Like much of the world, they had been witnessing African liberation movements across the continent. Great Britain merged three companies into a bricolaged Nigeria. But Europe and the United States had decided that they did not want another Japan, but this time in Africa. Japan had limited the presence of Christian missionaries and prevented the proliferation of Western capitalist markets in favor of their own form of mercantilism for decades. (Well situated, upper class) Japanese got rich off of Japan, unlike other non-Western countries in which the shot callers were not homegrown, but the puppets were. Too young to completely understand, my mother recalled waving the new Nigerian flag as a child once they thought they were free from Britain. She did not know that the national anthem she learned was written by a White man. She still doesn’t know the “new song” written by an actual Nigerian. But in a twist of colonial fate, the new song has become the old song.
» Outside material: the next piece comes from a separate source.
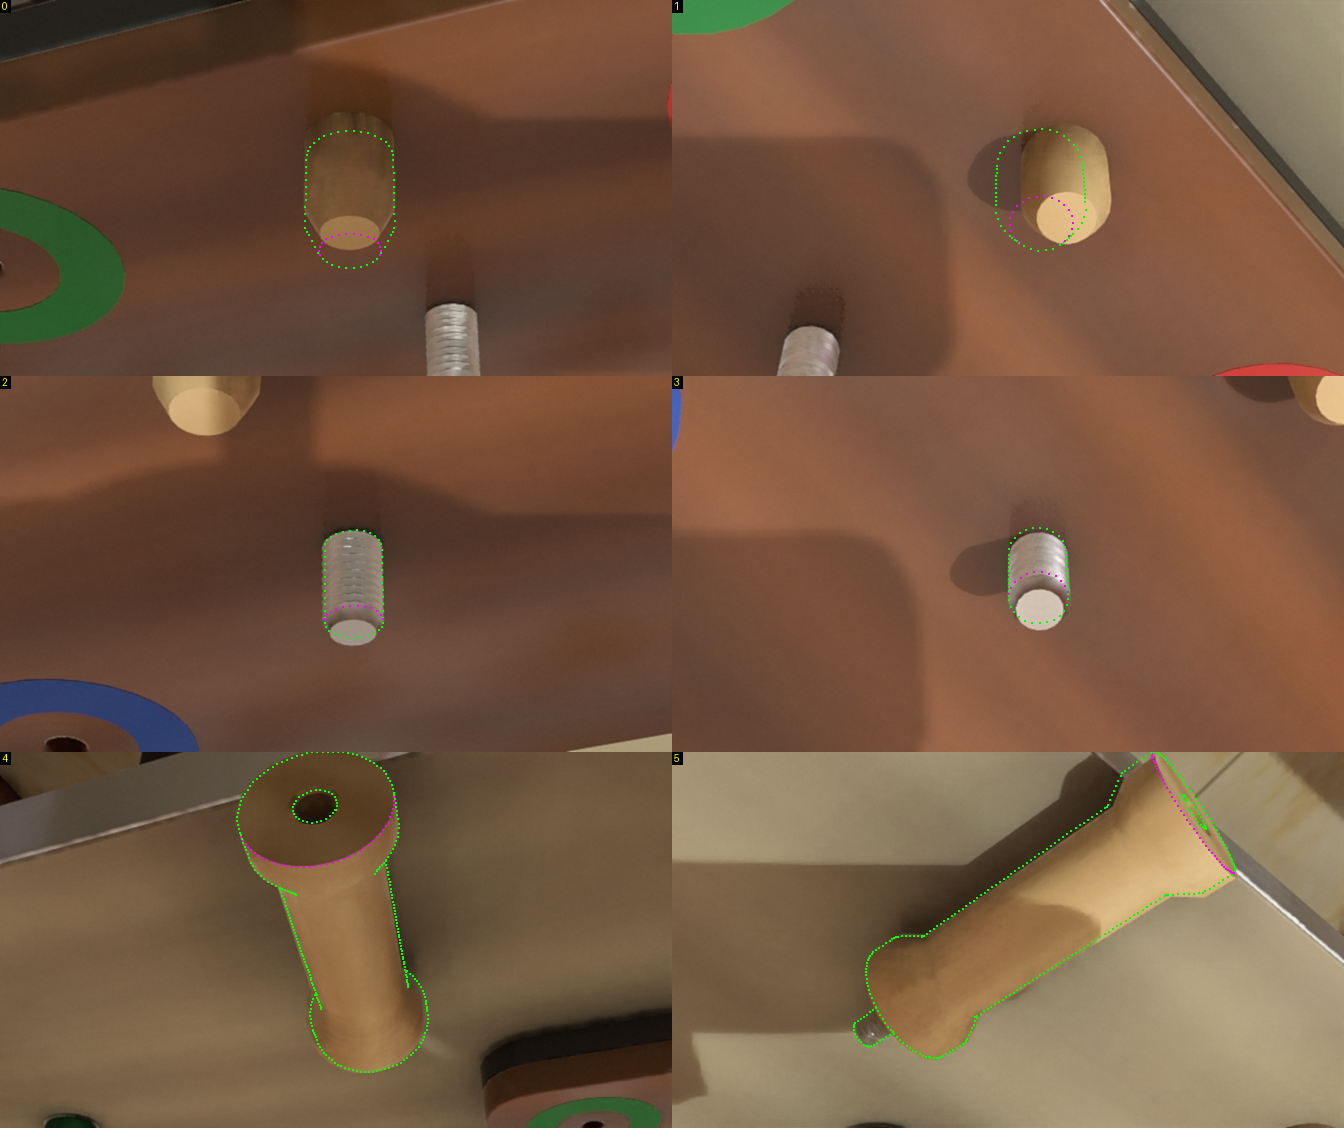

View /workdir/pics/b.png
Flag of Nigeria from 1914–1960
Flag of Nigeria from 1914–1960
The Official Nigerian Flag  
The Official Nigerian Flag  

When ethnic differences turned into ethnic tensions, the military was an important site for murder within its ranks. These turned into pogroms in the northeast and in various parts of the country to the point that the southeast had decided to secede from a Western-supported Nigeria. Although France was initially interested in supporting the secession of the southeast from the bricolaged state that England had woven together, the other nations would not have it. The Queen and other global leaders— wanting to maintain artificially inexpensive access to oil and other resources in the southeast—helped supply weapons to the Nigerian army. When civilians were starved out and the Nigerian government kicked out the Red Cross, Irish pilots dropped food on the malnourished people of Igboland and its surroundings.
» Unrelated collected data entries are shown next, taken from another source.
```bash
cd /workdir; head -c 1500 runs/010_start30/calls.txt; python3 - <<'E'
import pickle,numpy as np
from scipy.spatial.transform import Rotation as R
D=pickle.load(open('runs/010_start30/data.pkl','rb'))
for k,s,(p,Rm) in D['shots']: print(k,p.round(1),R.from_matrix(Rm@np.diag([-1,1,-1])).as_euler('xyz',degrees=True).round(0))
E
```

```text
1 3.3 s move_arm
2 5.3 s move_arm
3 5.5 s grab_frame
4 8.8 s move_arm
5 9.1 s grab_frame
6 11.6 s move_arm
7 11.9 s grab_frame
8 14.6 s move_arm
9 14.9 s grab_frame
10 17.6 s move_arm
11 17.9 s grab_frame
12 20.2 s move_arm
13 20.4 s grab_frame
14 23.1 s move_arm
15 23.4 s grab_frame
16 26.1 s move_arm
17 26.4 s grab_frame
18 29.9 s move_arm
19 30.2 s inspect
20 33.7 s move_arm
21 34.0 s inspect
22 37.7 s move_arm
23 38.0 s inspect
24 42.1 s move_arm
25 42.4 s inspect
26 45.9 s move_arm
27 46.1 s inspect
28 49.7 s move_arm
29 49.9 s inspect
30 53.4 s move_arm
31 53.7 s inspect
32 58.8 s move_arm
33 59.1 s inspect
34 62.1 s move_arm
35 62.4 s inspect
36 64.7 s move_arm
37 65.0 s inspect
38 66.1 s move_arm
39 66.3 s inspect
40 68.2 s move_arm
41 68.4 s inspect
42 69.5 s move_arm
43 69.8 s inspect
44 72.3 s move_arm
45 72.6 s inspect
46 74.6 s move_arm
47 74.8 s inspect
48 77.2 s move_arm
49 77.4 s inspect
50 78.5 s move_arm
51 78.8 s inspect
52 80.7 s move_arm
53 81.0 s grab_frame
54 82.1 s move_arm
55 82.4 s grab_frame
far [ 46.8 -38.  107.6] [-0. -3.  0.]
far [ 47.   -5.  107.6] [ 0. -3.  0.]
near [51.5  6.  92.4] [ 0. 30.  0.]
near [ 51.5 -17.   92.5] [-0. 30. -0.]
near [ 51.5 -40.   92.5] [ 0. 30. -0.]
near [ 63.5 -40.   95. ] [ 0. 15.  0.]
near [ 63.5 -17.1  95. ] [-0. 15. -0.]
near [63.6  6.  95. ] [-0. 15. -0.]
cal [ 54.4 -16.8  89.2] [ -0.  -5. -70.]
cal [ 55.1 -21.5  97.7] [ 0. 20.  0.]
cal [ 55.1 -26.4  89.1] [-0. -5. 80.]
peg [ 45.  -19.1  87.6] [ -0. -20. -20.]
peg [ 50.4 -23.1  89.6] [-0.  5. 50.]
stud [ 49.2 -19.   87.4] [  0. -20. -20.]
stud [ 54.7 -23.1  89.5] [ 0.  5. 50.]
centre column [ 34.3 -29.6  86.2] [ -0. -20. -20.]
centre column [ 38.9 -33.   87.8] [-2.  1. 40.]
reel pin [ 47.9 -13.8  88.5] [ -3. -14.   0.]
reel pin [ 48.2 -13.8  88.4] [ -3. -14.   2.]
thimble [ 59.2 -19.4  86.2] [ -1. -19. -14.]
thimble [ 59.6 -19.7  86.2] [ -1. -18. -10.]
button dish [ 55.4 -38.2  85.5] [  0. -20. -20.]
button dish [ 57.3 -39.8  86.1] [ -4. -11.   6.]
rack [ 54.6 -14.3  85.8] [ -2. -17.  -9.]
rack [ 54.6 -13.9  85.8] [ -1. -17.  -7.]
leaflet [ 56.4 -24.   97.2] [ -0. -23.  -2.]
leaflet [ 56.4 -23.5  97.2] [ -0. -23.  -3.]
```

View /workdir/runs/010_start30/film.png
In the battle of “whoever has the most bullets wins,” the new nation of Biafra did not stand a chance. When the Biafran independence movement began conscripting child soldiers, my widowed grandmother refused to allow her only son, her youngest, to train on the wooden guns young boys were provided. Instead, she took him to hide in the forest, the bush, with his unmarried sisters and other kin. Once, his Big Uncle sent him and a bunch of other boys to collect roofing materials, but my father did not feel like it, deciding to go fishing instead. When he returned, the Nigerian soldiers had killed the other boys. As a girl, my mother said that she was sent to walk the equivalent of Bryn Mawr on the Northside all the way down to the Southside to get food for her family. Presumably, she was too young to be “rapable” by soldiers that teenage girls and adult women would come across. Presumably.


They must have known that they were black because the world looked away when the civil war turned into a genocide. Some things never change.
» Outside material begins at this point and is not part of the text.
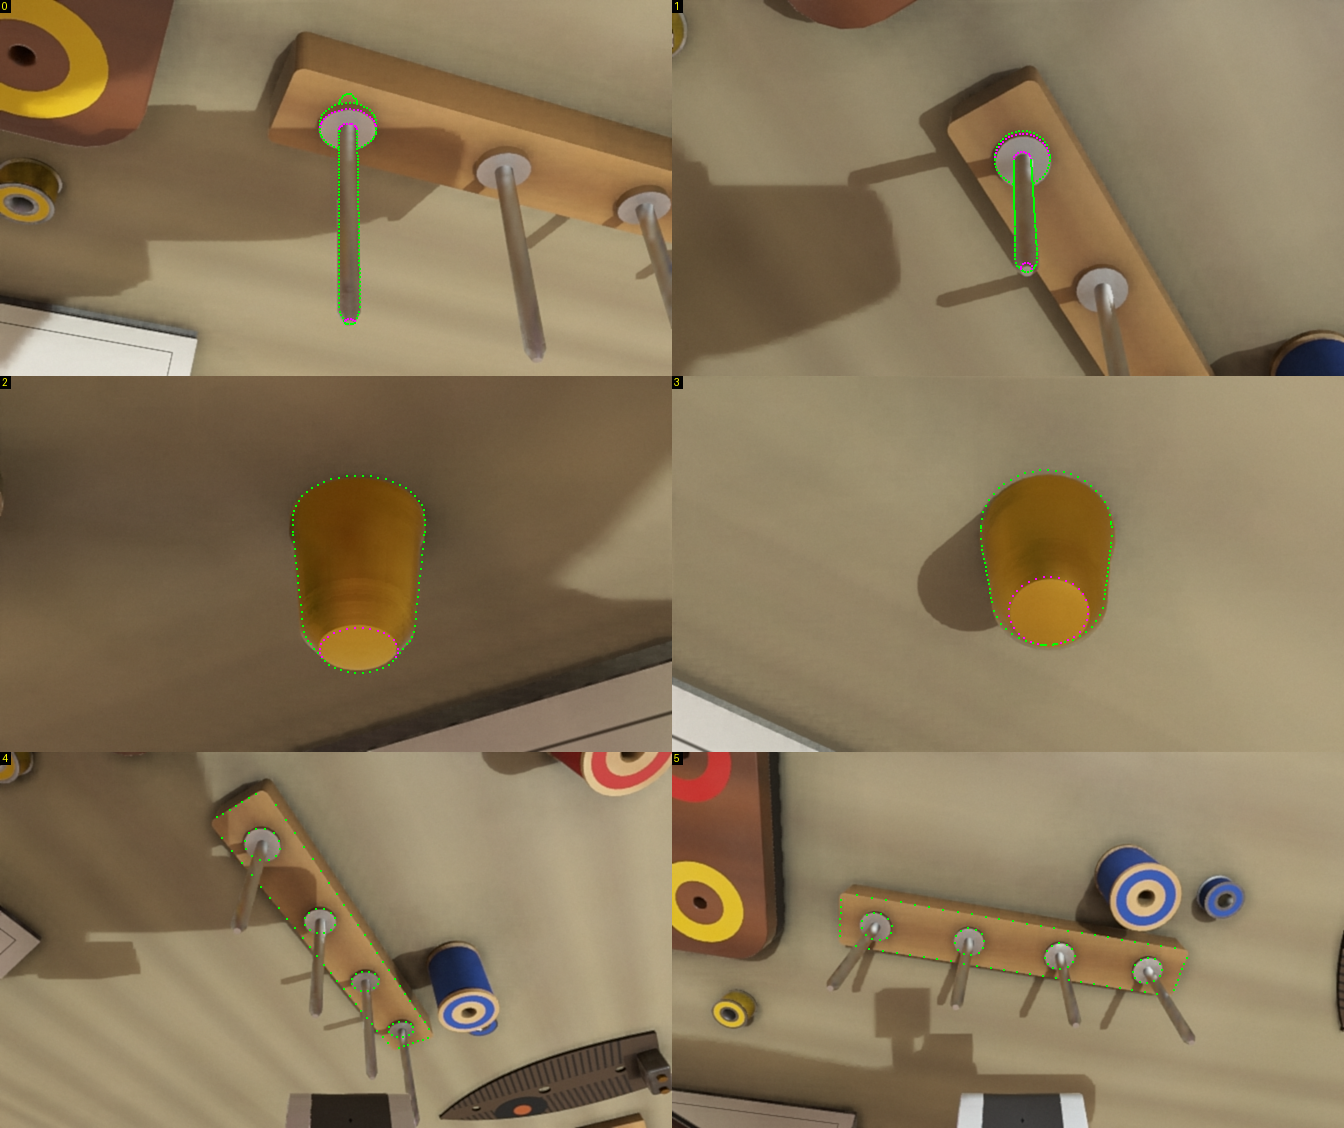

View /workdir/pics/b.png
Then the war was over. Rebuilding began.


By the time my parents arrived in the United States in the late 70s, they had survived the Civil War that starved them out as children, many had fought in, and taken many of their friends’ and family members’ lives. When my father migrated to the United States for college, Third World liberation movements was where the party was at, although the DJ was playing the last song of the night and the lights had come on. The Nigerian government paid for him to attend school at Michigan State, where Auntie Ndawi and Magic Johnson were also studying. Our own coming to America.